Le ministère de la Justice a décidé que les vieilles règles – lois, faits, réalité de base – ne faisaient que ralentir les choses. Sous la direction du procureur général par intérim Todd Blanche, qui semble passer une audition pour le poste permanent en étant plus trumpiste que Trump, le DOJ a annoncé une série de nouvelles poursuites et déposé une motion judiciaire qui ressemble à un post Truth Social avec des notes de bas de page. L'objectif, semble-t-il, est de donner au président Trump les gros titres et la vengeance qu'il convoite, même si cela signifie traiter la loi comme une boîte à suggestions.

La mise en accusation du Southern Poverty Law Center (SPLC), un groupe anti-extrémiste de gauche qui est depuis longtemps une épine dans le pied de la droite, a lancé cette nouvelle ère. Blanche a allégué que le SPLC avait « fabriqué l'extrémisme qu'il prétend combattre en payant des sources pour attiser la haine raciale ». Il se tenait à côté du directeur du FBI Kash Patel, flanqué d'affiches récapitulant les fonds prétendument dépensés pour des informateurs. Trump, toujours avocat, a ajouté sur Truth Social que si les allégations sont vraies, « l'élection présidentielle de 2020 devrait être définitivement effacée des livres ». La mise en accusation elle-même est rédigée de manière évasive, laissant entendre plus qu'elle n'affirme directement : que le SPLC a envoyé des fonds à des informateurs et utilisé des sociétés écrans pour dissimuler les paiements. Un petit problème : payer des informateurs n'est pas un crime, et le gouvernement n'a pas montré que les donateurs ont été dupés, ce qui est essentiel pour l'accusation de fraude électronique. La mise en accusation accuse également le SPLC en vertu d'une loi sur le mensonge pour influencer une banque, mais n'explique pas quels étaient les mensonges ni ce que le SPLC voulait que la banque fasse. Comme l'a dit l'ancien procureur du DOJ Kyle Boynton, il s'agit d'« un nouveau front dans l'inconduite des procureurs que ce département est prêt à commettre pour obtenir une mise en accusation ».

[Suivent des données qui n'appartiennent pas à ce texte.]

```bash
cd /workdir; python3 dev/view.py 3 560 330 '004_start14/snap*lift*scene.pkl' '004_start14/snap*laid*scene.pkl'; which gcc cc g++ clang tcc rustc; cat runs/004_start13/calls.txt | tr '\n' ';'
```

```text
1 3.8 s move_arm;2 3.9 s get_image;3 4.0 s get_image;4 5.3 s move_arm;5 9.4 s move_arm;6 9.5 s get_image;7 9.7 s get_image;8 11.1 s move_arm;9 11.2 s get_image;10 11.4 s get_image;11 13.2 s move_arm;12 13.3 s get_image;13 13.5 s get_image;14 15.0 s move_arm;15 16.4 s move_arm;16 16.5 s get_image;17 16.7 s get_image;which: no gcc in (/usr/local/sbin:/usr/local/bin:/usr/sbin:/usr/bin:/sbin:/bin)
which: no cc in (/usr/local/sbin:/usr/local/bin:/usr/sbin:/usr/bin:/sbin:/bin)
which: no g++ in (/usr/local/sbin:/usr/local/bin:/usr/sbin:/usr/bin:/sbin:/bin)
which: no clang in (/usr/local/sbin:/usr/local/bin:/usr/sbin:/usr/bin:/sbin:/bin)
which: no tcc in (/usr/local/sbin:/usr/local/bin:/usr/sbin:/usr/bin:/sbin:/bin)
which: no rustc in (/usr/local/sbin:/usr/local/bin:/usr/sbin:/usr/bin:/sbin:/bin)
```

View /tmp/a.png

Les documents judiciaires du SPLC sapent davantage les affirmations de l'administration. Dans une interview à Fox News, Blanche a affirmé que le SPLC n'avait jamais partagé ce qu'il avait appris avec les forces de l'ordre – alimentant une théorie du complot MAGA selon laquelle la violence de Charlottesville en 2017 était un montage du SPLC. Mais la motion du SPLC pour obtenir les transcriptions du grand jury indique qu'il a « utilisé le programme d'informateurs pour recueillir des informations volumineuses et détaillées sur le risque de violence à Charlottesville » et les a partagées avec le FBI avant le rassemblement Unite the Right. Il a également transmis des documents qui ont peut-être contribué à éviter une attaque terroriste suprémaciste blanche à Las Vegas. Aucun de ces détails n'a été inclus dans la mise en accusation, probablement parce qu'ils gâcheraient l'histoire que l'administration veut raconter.

Le même mépris de la réalité apparaît dans les arguments du DOJ concernant le projet de salle de bal de Trump. Après une tentative d'attaque au dîner des correspondants de la Maison Blanche, Trump a insisté pour construire une « salle de bal militairement top secrète » à l'emplacement de l'aile Est. Le DOJ a déposé une motion exigeant que le juge de district Richard Leon dissolve une injonction suspendant la construction. Le document ressemble à une diatribe de Trump : les plaignants « sont très mauvais pour notre pays » et « souffrent du syndrome de Trump Derangement », et la salle de bal sera construite « GRATUITEMENT EN CADEAU AU PAYS ! » Ce n'est pas le genre de prose habituelle du DOJ – historiquement, le département était fier de son « gris gouvernemental ». L'objectif, probablement, est simplement de faire plaisir au patron à court terme, car il y a peu de raisons de penser que le juge Leon sera charmé.

Un jour après ce dépôt, Blanche et Patel ont dévoilé une nouvelle mise en accusation contre l'ancien directeur du FBI James Comey – la deuxième affaire pénale contre lui après qu'une précédente accusation a été rejetée en novembre. Les accusations découlent d'un post Instagram vieux d'un an : Comey, en vacances, a partagé une photo de coquillages disposés pour épeler « 86 47 ». Les alliés de Trump ont affirmé que « 86 » est un argot pour « meurtre » et que « 47 » fait référence à Trump, le 47e président. Mais « 86 » est plus couramment utilisé dans les restaurants pour signifier qu'un article est en rupture de stock ou pour expulser un client difficile. Même le DOJ de Bondi a refusé de prendre cela au sérieux. Blanche, cependant, a relancé l'affaire après le départ de Bondi et a ordonné aux procureurs de Caroline du Nord de demander une mise en accusation.